Yates was acutely aware of how precarious his position remained. “I kept asking the radio if they were still together or not,” he explained. “If somebody had been able to make a separation, it would have become a time trial between all of us.”
Instead, hesitation defined the moment. “With them together, there's always that hesitation,” Yates said. “So I kept asking the car for updates – ‘I need to know if they are together’.”
In that standoff, the Giro began to tilt.

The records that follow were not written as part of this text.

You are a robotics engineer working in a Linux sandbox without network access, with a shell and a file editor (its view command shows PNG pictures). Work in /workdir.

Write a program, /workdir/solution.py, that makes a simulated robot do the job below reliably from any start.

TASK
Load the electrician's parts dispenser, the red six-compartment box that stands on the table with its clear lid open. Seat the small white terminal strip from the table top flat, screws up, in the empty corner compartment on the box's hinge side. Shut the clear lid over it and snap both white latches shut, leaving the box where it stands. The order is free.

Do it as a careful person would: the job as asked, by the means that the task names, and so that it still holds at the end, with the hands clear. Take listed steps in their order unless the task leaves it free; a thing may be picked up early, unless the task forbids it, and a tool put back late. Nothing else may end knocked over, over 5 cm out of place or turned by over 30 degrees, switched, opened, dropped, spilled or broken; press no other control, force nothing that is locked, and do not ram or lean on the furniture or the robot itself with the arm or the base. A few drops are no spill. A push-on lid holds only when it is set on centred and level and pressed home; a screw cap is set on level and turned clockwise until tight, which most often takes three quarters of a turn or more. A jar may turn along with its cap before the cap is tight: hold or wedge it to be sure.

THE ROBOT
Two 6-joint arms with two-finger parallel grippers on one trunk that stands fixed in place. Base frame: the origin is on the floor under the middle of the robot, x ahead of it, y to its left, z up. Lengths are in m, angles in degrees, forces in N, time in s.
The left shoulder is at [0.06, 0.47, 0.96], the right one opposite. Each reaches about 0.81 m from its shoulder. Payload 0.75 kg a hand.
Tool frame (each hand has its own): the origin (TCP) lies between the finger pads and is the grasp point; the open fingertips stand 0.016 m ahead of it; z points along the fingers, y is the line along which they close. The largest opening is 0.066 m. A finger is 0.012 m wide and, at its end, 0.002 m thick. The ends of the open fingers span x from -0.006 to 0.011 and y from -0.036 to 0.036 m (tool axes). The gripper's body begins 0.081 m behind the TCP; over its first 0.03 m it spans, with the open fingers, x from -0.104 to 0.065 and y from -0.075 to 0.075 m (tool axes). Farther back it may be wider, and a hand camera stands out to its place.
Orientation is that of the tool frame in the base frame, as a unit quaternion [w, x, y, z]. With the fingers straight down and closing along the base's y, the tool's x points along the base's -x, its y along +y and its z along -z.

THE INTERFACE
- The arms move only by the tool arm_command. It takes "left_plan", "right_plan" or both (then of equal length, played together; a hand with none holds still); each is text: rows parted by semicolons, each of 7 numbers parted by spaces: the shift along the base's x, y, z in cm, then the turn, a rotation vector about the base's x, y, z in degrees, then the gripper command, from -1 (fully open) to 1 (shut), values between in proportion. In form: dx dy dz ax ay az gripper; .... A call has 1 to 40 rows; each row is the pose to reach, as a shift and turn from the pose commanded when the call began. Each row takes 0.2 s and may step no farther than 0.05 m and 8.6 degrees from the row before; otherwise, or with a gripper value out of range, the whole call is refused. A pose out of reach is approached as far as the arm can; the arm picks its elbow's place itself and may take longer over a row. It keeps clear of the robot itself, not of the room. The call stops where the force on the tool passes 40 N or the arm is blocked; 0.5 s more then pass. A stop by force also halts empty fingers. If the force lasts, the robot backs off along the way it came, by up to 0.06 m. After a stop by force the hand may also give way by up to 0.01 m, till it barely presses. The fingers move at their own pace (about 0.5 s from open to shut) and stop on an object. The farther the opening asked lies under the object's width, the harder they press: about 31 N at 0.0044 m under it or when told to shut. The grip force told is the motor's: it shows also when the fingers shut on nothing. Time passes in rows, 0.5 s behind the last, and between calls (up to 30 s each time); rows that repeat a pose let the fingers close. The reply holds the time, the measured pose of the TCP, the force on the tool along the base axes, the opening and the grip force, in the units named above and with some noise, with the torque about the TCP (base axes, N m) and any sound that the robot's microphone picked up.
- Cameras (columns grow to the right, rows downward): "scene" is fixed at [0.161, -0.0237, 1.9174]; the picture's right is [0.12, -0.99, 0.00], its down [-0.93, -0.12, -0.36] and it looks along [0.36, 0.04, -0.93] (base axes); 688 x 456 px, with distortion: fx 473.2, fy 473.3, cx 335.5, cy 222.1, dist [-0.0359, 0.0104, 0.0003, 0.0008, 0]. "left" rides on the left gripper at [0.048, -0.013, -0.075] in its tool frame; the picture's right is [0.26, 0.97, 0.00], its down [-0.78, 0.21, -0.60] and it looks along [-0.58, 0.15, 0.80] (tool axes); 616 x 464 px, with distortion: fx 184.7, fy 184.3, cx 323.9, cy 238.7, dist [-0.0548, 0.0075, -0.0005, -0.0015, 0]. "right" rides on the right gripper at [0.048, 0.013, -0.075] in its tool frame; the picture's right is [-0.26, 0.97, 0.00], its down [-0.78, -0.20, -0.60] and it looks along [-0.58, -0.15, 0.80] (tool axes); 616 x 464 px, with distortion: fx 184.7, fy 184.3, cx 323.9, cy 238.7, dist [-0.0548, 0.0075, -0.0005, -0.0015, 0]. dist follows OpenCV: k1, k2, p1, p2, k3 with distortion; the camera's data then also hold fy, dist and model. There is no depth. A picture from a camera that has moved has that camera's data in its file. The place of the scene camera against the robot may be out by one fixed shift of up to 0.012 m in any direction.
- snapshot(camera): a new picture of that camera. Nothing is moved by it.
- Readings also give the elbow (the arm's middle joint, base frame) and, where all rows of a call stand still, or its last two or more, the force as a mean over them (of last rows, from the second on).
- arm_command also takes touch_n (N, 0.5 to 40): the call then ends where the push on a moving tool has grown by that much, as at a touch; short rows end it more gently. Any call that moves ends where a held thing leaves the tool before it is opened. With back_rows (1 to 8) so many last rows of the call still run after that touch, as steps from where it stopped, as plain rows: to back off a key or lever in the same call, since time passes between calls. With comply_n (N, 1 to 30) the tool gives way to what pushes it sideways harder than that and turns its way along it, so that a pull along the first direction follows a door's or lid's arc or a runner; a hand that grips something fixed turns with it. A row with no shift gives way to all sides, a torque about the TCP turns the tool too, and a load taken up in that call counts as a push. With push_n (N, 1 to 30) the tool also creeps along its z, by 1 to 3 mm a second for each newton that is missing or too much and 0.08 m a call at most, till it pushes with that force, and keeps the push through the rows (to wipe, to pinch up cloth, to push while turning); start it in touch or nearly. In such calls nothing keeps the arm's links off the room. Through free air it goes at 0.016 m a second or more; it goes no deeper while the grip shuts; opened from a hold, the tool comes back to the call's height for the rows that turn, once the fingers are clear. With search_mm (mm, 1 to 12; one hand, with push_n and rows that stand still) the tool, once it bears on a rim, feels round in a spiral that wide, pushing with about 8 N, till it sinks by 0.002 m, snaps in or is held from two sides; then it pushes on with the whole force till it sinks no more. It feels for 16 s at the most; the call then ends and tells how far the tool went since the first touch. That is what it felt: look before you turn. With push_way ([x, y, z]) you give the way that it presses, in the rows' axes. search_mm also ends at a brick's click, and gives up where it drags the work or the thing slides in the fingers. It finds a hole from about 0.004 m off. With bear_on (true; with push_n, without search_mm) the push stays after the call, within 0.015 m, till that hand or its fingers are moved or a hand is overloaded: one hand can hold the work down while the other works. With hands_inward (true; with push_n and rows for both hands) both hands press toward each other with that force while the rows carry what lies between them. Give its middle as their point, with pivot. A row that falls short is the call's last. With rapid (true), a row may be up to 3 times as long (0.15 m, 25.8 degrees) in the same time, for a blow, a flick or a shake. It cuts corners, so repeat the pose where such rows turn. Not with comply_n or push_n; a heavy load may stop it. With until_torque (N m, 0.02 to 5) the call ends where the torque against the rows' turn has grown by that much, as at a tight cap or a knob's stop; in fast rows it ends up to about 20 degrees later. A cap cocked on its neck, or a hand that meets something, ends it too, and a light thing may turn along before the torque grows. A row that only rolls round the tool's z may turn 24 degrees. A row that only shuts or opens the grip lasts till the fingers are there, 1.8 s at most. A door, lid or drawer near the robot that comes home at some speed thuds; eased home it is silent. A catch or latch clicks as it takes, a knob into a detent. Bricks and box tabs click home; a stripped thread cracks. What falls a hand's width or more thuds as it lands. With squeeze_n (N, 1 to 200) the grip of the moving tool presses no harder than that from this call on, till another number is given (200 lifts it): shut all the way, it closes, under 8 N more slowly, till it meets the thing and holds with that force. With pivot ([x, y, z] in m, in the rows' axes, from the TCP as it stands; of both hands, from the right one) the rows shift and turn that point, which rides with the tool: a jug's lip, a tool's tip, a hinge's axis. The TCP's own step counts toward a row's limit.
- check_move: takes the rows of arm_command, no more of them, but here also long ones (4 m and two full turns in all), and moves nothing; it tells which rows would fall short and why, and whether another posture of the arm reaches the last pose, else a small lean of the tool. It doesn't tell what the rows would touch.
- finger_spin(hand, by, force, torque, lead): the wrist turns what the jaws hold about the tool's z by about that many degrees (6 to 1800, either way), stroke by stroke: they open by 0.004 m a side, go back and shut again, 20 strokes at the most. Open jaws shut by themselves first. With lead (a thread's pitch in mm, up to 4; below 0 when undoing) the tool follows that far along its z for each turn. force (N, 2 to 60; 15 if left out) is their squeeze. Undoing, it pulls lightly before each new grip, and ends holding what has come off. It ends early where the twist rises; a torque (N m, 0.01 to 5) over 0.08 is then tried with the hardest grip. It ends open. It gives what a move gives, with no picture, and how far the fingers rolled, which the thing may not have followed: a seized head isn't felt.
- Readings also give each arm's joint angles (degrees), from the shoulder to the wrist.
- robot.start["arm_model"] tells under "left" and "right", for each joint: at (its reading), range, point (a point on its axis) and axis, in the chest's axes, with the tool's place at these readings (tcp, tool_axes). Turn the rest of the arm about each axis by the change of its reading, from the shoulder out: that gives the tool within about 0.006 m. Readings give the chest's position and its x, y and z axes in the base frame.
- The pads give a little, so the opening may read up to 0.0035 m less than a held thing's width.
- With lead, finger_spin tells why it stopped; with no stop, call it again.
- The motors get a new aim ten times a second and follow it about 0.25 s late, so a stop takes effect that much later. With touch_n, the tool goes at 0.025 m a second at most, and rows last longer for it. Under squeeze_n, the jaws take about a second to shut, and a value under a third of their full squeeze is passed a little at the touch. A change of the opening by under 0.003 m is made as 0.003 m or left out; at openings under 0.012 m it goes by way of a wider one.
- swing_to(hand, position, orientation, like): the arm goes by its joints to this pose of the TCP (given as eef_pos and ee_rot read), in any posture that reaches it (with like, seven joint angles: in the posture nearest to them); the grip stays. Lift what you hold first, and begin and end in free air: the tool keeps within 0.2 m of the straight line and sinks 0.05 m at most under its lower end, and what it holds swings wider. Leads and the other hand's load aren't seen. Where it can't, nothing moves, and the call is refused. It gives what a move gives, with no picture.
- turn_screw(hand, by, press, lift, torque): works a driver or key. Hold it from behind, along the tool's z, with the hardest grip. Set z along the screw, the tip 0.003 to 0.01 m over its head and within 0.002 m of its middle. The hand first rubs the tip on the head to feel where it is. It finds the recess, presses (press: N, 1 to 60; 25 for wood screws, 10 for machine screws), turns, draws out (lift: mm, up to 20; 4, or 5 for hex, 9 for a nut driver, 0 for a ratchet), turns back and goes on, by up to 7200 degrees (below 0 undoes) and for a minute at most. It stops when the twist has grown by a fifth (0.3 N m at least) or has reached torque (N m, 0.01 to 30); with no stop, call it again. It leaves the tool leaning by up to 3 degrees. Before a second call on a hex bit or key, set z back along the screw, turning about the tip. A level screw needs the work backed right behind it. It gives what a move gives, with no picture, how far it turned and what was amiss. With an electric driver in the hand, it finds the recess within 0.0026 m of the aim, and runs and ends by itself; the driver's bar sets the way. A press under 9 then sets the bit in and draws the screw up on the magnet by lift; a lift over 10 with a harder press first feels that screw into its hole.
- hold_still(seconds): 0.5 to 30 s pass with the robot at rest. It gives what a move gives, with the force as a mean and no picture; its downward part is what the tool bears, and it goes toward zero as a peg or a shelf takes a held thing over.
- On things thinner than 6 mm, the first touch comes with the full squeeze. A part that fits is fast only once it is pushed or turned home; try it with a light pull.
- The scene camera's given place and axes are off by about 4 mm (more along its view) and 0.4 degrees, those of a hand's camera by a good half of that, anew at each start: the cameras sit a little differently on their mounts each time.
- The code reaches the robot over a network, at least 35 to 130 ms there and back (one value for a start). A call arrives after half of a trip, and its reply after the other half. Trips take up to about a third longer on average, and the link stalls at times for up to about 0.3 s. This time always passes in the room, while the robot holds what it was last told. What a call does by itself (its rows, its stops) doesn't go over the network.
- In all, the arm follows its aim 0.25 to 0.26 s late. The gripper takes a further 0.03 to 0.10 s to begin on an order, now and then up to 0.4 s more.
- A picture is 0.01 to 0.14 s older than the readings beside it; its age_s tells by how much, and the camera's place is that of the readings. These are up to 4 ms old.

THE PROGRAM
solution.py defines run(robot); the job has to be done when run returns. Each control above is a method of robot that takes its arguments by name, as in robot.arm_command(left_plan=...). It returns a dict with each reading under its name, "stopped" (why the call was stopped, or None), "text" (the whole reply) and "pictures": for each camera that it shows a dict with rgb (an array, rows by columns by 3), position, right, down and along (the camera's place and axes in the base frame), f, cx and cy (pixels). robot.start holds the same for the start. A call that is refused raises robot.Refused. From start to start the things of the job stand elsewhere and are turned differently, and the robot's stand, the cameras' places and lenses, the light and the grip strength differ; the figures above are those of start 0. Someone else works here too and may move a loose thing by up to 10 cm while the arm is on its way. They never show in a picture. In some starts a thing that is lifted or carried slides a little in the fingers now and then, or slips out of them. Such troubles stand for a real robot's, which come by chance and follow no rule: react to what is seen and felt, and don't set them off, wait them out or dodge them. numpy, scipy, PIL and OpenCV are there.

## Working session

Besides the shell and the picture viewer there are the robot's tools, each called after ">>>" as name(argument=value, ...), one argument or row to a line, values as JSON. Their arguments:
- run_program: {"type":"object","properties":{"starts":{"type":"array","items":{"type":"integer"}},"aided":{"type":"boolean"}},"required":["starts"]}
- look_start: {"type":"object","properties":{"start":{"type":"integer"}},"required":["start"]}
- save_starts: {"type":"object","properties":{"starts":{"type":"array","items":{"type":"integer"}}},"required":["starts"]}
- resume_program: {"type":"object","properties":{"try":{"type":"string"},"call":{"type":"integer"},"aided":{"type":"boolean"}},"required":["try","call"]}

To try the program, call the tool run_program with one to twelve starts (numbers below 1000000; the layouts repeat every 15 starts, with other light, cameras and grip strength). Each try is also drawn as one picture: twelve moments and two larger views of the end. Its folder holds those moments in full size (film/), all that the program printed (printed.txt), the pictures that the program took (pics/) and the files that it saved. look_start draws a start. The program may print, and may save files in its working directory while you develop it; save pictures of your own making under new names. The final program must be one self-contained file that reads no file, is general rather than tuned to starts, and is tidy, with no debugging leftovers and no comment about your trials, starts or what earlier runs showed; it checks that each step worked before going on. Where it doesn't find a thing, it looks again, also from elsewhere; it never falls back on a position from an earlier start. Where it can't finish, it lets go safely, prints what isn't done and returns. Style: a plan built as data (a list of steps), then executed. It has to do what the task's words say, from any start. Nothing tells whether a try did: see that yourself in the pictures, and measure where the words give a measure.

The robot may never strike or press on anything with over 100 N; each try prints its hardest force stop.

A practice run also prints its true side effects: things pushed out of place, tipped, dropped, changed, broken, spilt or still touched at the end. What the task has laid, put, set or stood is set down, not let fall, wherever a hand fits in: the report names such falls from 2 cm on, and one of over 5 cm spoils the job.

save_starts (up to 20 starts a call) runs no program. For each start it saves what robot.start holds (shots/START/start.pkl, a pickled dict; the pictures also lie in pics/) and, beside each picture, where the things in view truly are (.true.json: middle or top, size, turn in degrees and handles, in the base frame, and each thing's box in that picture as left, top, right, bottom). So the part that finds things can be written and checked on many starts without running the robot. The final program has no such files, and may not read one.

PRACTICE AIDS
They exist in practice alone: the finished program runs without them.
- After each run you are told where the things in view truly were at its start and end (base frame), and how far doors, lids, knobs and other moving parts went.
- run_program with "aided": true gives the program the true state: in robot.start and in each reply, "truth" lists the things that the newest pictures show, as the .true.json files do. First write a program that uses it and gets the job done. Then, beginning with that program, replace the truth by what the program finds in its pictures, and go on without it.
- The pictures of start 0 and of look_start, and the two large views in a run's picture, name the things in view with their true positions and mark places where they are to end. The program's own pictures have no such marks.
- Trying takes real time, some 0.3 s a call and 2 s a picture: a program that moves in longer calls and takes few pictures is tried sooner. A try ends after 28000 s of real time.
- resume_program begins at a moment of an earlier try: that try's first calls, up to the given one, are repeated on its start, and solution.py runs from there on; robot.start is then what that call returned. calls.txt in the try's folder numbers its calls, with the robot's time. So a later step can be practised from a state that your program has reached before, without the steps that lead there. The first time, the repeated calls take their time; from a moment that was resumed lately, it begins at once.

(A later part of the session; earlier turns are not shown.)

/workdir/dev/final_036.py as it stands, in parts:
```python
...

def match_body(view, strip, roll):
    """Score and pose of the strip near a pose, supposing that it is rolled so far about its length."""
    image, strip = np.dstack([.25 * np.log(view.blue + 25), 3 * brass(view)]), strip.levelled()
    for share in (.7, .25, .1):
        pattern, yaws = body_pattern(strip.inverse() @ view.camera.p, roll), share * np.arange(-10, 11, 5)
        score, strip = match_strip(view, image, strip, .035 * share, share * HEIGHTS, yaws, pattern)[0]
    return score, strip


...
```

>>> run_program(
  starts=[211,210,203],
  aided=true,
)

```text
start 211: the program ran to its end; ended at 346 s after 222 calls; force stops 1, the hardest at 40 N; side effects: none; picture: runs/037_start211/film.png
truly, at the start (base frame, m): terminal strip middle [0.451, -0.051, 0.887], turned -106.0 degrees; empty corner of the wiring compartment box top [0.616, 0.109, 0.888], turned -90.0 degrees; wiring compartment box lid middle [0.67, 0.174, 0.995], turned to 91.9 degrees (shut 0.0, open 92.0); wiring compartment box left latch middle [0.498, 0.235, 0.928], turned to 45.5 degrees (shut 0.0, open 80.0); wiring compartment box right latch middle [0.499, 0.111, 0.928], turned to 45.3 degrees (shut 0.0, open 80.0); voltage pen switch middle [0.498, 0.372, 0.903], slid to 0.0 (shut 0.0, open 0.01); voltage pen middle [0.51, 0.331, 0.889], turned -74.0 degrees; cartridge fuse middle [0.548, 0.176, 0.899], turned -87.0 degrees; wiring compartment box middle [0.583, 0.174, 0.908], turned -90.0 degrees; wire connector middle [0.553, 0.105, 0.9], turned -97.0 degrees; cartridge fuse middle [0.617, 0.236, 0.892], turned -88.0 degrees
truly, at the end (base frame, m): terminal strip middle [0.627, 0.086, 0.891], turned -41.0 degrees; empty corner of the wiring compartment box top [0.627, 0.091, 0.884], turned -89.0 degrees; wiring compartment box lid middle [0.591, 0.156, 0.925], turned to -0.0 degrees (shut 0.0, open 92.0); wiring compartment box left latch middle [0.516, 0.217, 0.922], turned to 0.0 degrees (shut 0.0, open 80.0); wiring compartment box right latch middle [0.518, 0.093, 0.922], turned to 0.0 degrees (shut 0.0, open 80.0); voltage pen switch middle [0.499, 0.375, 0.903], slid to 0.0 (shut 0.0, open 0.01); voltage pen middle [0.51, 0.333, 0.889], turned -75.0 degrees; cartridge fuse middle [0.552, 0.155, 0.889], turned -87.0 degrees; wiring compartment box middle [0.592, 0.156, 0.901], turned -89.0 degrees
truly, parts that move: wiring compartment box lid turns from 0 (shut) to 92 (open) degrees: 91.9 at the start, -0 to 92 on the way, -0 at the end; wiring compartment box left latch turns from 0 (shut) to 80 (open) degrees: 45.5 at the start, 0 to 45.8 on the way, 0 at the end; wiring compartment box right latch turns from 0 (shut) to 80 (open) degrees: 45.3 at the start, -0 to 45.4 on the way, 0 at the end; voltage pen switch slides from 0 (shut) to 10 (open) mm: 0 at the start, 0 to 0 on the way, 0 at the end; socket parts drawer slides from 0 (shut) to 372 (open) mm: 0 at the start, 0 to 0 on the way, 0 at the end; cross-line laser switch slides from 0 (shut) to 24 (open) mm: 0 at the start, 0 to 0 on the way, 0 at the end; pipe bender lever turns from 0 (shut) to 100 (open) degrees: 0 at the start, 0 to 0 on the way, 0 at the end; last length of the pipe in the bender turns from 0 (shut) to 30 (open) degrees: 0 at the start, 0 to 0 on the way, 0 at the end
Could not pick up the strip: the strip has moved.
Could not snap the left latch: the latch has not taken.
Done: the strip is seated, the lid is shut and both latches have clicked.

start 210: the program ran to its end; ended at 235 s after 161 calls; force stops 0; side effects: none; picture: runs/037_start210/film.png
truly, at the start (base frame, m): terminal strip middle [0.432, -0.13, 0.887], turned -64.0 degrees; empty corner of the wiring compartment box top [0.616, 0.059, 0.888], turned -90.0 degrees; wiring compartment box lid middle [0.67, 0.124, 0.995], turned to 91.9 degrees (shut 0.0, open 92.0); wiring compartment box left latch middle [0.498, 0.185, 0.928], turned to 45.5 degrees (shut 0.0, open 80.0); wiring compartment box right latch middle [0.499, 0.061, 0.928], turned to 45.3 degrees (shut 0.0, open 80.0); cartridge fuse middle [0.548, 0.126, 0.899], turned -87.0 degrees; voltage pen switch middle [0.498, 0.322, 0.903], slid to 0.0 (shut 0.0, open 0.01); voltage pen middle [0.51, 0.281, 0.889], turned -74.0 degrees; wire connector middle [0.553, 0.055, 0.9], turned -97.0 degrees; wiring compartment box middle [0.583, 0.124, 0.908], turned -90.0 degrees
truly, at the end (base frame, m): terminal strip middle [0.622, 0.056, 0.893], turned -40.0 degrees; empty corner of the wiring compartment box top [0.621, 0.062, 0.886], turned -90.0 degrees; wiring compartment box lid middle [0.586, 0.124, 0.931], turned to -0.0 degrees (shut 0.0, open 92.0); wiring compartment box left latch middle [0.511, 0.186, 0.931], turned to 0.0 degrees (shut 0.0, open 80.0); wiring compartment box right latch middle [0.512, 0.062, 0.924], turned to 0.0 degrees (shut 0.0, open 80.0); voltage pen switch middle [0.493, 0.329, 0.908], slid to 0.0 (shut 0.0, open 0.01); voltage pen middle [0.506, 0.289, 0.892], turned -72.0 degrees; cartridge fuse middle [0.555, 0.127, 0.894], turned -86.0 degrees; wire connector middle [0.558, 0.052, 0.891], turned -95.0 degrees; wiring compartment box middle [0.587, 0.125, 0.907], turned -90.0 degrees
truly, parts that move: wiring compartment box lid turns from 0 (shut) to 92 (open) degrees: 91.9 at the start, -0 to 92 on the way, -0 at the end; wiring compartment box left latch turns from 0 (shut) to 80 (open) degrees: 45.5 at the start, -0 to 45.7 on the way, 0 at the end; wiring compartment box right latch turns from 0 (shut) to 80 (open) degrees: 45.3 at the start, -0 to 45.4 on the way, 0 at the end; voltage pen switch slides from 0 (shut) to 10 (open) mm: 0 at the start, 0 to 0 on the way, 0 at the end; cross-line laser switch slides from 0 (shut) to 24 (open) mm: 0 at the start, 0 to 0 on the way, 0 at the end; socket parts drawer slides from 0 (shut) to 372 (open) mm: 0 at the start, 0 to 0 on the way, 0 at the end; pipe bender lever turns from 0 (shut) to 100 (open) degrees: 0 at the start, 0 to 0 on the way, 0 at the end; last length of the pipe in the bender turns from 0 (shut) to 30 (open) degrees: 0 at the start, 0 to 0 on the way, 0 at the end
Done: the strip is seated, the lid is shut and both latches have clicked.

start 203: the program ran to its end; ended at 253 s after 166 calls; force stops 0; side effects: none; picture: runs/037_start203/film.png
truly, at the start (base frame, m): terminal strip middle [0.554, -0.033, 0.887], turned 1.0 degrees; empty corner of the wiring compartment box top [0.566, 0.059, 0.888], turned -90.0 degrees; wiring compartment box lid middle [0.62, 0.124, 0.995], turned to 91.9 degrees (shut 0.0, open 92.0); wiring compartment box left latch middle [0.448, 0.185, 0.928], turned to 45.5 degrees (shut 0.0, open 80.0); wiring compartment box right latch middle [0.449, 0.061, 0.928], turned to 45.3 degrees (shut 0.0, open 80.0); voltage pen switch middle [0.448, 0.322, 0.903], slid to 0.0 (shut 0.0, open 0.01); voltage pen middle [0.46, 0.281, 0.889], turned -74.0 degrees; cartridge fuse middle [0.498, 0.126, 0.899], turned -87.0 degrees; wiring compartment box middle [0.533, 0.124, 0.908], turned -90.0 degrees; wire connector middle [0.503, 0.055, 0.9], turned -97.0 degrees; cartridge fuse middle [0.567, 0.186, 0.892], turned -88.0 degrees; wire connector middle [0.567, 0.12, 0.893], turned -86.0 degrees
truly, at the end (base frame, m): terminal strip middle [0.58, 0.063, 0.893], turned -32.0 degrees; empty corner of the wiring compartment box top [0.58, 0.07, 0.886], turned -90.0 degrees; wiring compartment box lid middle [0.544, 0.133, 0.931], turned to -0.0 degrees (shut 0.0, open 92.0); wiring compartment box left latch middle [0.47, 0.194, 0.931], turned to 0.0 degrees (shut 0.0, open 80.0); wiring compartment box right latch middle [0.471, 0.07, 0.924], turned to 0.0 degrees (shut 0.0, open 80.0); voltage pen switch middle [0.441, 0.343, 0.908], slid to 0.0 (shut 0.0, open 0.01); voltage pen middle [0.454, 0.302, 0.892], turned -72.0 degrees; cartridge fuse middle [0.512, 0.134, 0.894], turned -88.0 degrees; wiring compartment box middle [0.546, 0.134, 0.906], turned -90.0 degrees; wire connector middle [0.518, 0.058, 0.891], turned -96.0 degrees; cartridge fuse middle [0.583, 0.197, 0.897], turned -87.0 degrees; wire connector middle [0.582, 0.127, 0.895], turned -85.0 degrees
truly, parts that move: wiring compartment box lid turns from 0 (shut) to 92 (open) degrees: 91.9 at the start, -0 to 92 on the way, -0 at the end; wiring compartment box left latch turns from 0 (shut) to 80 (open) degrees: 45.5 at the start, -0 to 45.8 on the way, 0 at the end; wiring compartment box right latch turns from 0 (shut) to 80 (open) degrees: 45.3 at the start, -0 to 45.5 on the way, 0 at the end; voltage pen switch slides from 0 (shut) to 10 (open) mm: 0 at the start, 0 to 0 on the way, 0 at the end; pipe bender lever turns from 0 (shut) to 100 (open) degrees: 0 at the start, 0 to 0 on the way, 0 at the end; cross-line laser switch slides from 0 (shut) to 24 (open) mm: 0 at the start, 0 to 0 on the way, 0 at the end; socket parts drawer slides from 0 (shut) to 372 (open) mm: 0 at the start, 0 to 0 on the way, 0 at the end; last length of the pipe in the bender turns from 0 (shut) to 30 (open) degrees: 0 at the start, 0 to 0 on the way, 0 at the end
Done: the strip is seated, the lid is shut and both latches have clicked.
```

A Giro decided by information and timing

The repeated radio checks reveal the reality of the day. This was not serene dominance, but constant uncertainty. “The pieces really fell into place – the two guys behind me watching each other, playing the game,” Yates said. “It couldn't have happened in a better way.”
Cresting the Finestre with a growing advantage, Yates then linked up with teammate Wout van Aert, who dropped back from the break to help drive him across the valley towards Sestriere. The tactical momentum was now firmly in Yates’ favour, yet belief still lagged behind reality.
Asked when he finally allowed himself to think the Giro was his, the answer underlined just how deeply past experience shaped his thinking. “It sounds ridiculous because the gap was so big, but I truly never believed it until about 200m from the finish line.”

When nothing goes wrong, everything feels different

That disbelief cannot be separated from Yates’ broader Grand Tour story. For years, his races have been defined by small moments arriving at the worst possible time. This Giro was different, not because it was flawless in execution, but because it was uninterrupted.
“The whole race, and that day, it went perfectly. I couldn't have dreamed it,” Yates said. “And this year it was so smooth. Unbelievable.”
The victory marked his second Grand Tour title after the 2018 Vuelta a Espana, but its significance ran deeper than statistics. This was the rare experience of a three week race unfolding without the familiar sense that something was about to go wrong.
Looking ahead, Yates confirmed that plans for next season are still being finalised, adding that “we'll find out soon” whether a Giro title defence is part of his programme.
For now, the defining memory of his Giro is not the jersey or the podium, but the novelty of finishing a Grand Tour without waiting for disaster. One race where timing finally worked in his favour, and where belief arrived just in time.